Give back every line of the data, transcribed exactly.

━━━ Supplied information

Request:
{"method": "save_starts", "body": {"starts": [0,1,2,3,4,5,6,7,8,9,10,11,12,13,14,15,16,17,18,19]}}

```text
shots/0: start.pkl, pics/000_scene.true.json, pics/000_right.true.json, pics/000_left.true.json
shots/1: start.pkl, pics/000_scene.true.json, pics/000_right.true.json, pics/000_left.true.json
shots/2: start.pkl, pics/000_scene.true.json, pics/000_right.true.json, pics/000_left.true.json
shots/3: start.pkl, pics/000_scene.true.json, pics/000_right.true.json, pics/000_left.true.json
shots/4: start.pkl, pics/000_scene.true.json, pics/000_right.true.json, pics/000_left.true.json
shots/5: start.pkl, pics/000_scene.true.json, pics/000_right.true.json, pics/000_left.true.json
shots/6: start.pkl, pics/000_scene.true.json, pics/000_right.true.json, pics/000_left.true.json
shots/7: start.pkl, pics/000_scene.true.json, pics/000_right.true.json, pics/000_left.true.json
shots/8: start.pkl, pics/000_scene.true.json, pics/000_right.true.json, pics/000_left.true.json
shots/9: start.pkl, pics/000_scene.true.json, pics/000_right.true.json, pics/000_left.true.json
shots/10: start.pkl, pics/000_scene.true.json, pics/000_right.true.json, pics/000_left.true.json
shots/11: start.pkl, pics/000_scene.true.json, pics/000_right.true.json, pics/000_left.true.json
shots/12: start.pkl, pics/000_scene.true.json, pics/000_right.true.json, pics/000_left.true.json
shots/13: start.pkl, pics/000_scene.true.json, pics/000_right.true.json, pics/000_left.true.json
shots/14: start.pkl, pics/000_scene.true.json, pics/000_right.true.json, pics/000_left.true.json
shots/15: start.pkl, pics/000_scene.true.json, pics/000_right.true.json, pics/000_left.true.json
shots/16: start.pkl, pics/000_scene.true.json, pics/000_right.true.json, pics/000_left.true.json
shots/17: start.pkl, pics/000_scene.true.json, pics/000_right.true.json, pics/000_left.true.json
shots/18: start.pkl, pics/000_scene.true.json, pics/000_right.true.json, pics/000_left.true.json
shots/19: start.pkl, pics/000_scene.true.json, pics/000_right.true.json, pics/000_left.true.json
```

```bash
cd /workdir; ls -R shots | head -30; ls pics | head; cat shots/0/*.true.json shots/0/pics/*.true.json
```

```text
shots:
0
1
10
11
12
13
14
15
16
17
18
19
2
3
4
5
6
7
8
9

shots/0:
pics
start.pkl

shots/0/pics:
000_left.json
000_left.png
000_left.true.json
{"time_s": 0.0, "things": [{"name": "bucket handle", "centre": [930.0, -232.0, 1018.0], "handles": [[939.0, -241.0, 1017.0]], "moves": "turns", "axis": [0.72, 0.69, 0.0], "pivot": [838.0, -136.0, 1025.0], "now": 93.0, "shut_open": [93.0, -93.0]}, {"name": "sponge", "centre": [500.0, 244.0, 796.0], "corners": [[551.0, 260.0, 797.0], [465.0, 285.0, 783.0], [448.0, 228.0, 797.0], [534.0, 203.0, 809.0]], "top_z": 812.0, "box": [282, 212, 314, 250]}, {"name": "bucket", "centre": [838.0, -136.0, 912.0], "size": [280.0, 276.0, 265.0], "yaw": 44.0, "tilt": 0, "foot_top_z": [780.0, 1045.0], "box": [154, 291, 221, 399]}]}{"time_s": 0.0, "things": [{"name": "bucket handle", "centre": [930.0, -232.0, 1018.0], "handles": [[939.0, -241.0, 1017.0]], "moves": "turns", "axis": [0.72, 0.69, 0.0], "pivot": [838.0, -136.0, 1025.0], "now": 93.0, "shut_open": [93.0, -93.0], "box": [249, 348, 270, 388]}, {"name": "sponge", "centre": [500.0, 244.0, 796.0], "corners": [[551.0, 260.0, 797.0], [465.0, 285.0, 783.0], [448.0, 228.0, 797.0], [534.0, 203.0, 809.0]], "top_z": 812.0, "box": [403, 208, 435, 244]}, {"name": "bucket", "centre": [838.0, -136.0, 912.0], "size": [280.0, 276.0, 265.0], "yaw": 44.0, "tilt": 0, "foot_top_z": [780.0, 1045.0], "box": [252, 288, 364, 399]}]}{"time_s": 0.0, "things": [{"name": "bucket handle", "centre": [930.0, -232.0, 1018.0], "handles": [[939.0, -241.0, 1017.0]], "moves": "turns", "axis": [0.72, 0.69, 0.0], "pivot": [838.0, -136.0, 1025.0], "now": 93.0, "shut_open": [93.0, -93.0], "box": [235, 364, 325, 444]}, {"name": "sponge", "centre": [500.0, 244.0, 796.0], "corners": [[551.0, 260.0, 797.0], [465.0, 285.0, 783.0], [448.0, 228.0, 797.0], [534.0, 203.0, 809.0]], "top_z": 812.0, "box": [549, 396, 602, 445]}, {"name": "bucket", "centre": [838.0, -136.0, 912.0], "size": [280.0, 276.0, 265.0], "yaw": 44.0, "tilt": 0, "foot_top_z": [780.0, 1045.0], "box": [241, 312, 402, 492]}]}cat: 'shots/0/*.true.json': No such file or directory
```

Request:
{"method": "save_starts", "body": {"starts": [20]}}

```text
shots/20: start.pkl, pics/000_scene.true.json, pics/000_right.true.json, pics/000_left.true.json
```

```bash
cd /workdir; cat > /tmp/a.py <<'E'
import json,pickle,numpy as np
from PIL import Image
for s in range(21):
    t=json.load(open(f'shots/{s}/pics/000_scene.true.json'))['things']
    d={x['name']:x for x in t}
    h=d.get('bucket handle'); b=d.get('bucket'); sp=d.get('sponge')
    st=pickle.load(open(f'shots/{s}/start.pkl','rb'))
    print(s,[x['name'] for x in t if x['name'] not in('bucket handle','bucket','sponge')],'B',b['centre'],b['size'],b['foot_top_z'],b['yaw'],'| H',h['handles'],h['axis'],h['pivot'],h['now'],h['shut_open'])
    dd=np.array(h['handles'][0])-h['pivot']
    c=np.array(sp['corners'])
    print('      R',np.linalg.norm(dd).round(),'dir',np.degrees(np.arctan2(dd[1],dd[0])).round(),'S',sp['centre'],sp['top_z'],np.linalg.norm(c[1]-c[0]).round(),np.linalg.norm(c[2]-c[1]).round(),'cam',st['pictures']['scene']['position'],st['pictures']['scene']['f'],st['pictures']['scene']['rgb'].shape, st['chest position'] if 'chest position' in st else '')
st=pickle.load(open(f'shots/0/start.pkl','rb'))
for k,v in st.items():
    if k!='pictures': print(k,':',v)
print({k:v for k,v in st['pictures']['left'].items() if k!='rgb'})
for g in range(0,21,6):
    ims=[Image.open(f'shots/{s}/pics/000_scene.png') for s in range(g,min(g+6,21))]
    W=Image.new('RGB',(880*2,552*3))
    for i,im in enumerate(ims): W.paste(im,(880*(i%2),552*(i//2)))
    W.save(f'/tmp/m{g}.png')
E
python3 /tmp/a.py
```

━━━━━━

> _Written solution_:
Request:
{"method": "save_starts", "body": {"starts": [0,1,2,3,4,5,6,7,8,9,10,11,12,13,14,15,16,17,18,19]}}

```text
shots/0: start.pkl, pics/000_scene.true.json, pics/000_right.true.json, pics/000_left.true.json
shots/1: start.pkl, pics/000_scene.true.json, pics/000_right.true.json, pics/000_left.true.json
shots/2: start.pkl, pics/000_scene.true.json, pics/000_right.true.json, pics/000_left.true.json
shots/3: start.pkl, pics/000_scene.true.json, pics/000_right.true.json, pics/000_left.true.json
shots/4: start.pkl, pics/000_scene.true.json, pics/000_right.true.json, pics/000_left.true.json
shots/5: start.pkl, pics/000_scene.true.json, pics/000_right.true.json, pics/000_left.true.json
shots/6: start.pkl, pics/000_scene.true.json, pics/000_right.true.json, pics/000_left.true.json
shots/7: start.pkl, pics/000_scene.true.json, pics/000_right.true.json, pics/000_left.true.json
shots/8: start.pkl, pics/000_scene.true.json, pics/000_right.true.json, pics/000_left.true.json
shots/9: start.pkl, pics/000_scene.true.json, pics/000_right.true.json, pics/000_left.true.json
shots/10: start.pkl, pics/000_scene.true.json, pics/000_right.true.json, pics/000_left.true.json
shots/11: start.pkl, pics/000_scene.true.json, pics/000_right.true.json, pics/000_left.true.json
shots/12: start.pkl, pics/000_scene.true.json, pics/000_right.true.json, pics/000_left.true.json
shots/13: start.pkl, pics/000_scene.true.json, pics/000_right.true.json, pics/000_left.true.json
shots/14: start.pkl, pics/000_scene.true.json, pics/000_right.true.json, pics/000_left.true.json
shots/15: start.pkl, pics/000_scene.true.json, pics/000_right.true.json, pics/000_left.true.json
shots/16: start.pkl, pics/000_scene.true.json, pics/000_right.true.json, pics/000_left.true.json
shots/17: start.pkl, pics/000_scene.true.json, pics/000_right.true.json, pics/000_left.true.json
shots/18: start.pkl, pics/000_scene.true.json, pics/000_right.true.json, pics/000_left.true.json
shots/19: start.pkl, pics/000_scene.true.json, pics/000_right.true.json, pics/000_left.true.json
```

```bash
cd /workdir; ls -R shots | head -30; ls pics | head; cat shots/0/*.true.json shots/0/pics/*.true.json
```

```text
shots:
0
1
10
11
12
13
14
15
16
17
18
19
2
3
4
5
6
7
8
9

shots/0:
pics
start.pkl

shots/0/pics:
000_left.json
000_left.png
000_left.true.json
{"time_s": 0.0, "things": [{"name": "bucket handle", "centre": [930.0, -232.0, 1018.0], "handles": [[939.0, -241.0, 1017.0]], "moves": "turns", "axis": [0.72, 0.69, 0.0], "pivot": [838.0, -136.0, 1025.0], "now": 93.0, "shut_open": [93.0, -93.0]}, {"name": "sponge", "centre": [500.0, 244.0, 796.0], "corners": [[551.0, 260.0, 797.0], [465.0, 285.0, 783.0], [448.0, 228.0, 797.0], [534.0, 203.0, 809.0]], "top_z": 812.0, "box": [282, 212, 314, 250]}, {"name": "bucket", "centre": [838.0, -136.0, 912.0], "size": [280.0, 276.0, 265.0], "yaw": 44.0, "tilt": 0, "foot_top_z": [780.0, 1045.0], "box": [154, 291, 221, 399]}]}{"time_s": 0.0, "things": [{"name": "bucket handle", "centre": [930.0, -232.0, 1018.0], "handles": [[939.0, -241.0, 1017.0]], "moves": "turns", "axis": [0.72, 0.69, 0.0], "pivot": [838.0, -136.0, 1025.0], "now": 93.0, "shut_open": [93.0, -93.0], "box": [249, 348, 270, 388]}, {"name": "sponge", "centre": [500.0, 244.0, 796.0], "corners": [[551.0, 260.0, 797.0], [465.0, 285.0, 783.0], [448.0, 228.0, 797.0], [534.0, 203.0, 809.0]], "top_z": 812.0, "box": [403, 208, 435, 244]}, {"name": "bucket", "centre": [838.0, -136.0, 912.0], "size": [280.0, 276.0, 265.0], "yaw": 44.0, "tilt": 0, "foot_top_z": [780.0, 1045.0], "box": [252, 288, 364, 399]}]}{"time_s": 0.0, "things": [{"name": "bucket handle", "centre": [930.0, -232.0, 1018.0], "handles": [[939.0, -241.0, 1017.0]], "moves": "turns", "axis": [0.72, 0.69, 0.0], "pivot": [838.0, -136.0, 1025.0], "now": 93.0, "shut_open": [93.0, -93.0], "box": [235, 364, 325, 444]}, {"name": "sponge", "centre": [500.0, 244.0, 796.0], "corners": [[551.0, 260.0, 797.0], [465.0, 285.0, 783.0], [448.0, 228.0, 797.0], [534.0, 203.0, 809.0]], "top_z": 812.0, "box": [549, 396, 602, 445]}, {"name": "bucket", "centre": [838.0, -136.0, 912.0], "size": [280.0, 276.0, 265.0], "yaw": 44.0, "tilt": 0, "foot_top_z": [780.0, 1045.0], "box": [241, 312, 402, 492]}]}cat: 'shots/0/*.true.json': No such file or directory
```

Request:
{"method": "save_starts", "body": {"starts": [20]}}

```text
shots/20: start.pkl, pics/000_scene.true.json, pics/000_right.true.json, pics/000_left.true.json
```

```bash
cd /workdir; cat > /tmp/a.py <<'E'
import json,pickle,numpy as np
from PIL import Image
for s in range(21):
    t=json.load(open(f'shots/{s}/pics/000_scene.true.json'))['things']
    d={x['name']:x for x in t}
    h=d.get('bucket handle'); b=d.get('bucket'); sp=d.get('sponge')
    st=pickle.load(open(f'shots/{s}/start.pkl','rb'))
    print(s,[x['name'] for x in t if x['name'] not in('bucket handle','bucket','sponge')],'B',b['centre'],b['size'],b['foot_top_z'],b['yaw'],'| H',h['handles'],h['axis'],h['pivot'],h['now'],h['shut_open'])
    dd=np.array(h['handles'][0])-h['pivot']
    c=np.array(sp['corners'])
    print('      R',np.linalg.norm(dd).round(),'dir',np.degrees(np.arctan2(dd[1],dd[0])).round(),'S',sp['centre'],sp['top_z'],np.linalg.norm(c[1]-c[0]).round(),np.linalg.norm(c[2]-c[1]).round(),'cam',st['pictures']['scene']['position'],st['pictures']['scene']['f'],st['pictures']['scene']['rgb'].shape, st['chest position'] if 'chest position' in st else '')
st=pickle.load(open(f'shots/0/start.pkl','rb'))
for k,v in st.items():
    if k!='pictures': print(k,':',v)
print({k:v for k,v in st['pictures']['left'].items() if k!='rgb'})
for g in range(0,21,6):
    ims=[Image.open(f'shots/{s}/pics/000_scene.png') for s in range(g,min(g+6,21))]
    W=Image.new('RGB',(880*2,552*3))
    for i,im in enumerate(ims): W.paste(im,(880*(i%2),552*(i//2)))
    W.save(f'/tmp/m{g}.png')
E
python3 /tmp/a.py
```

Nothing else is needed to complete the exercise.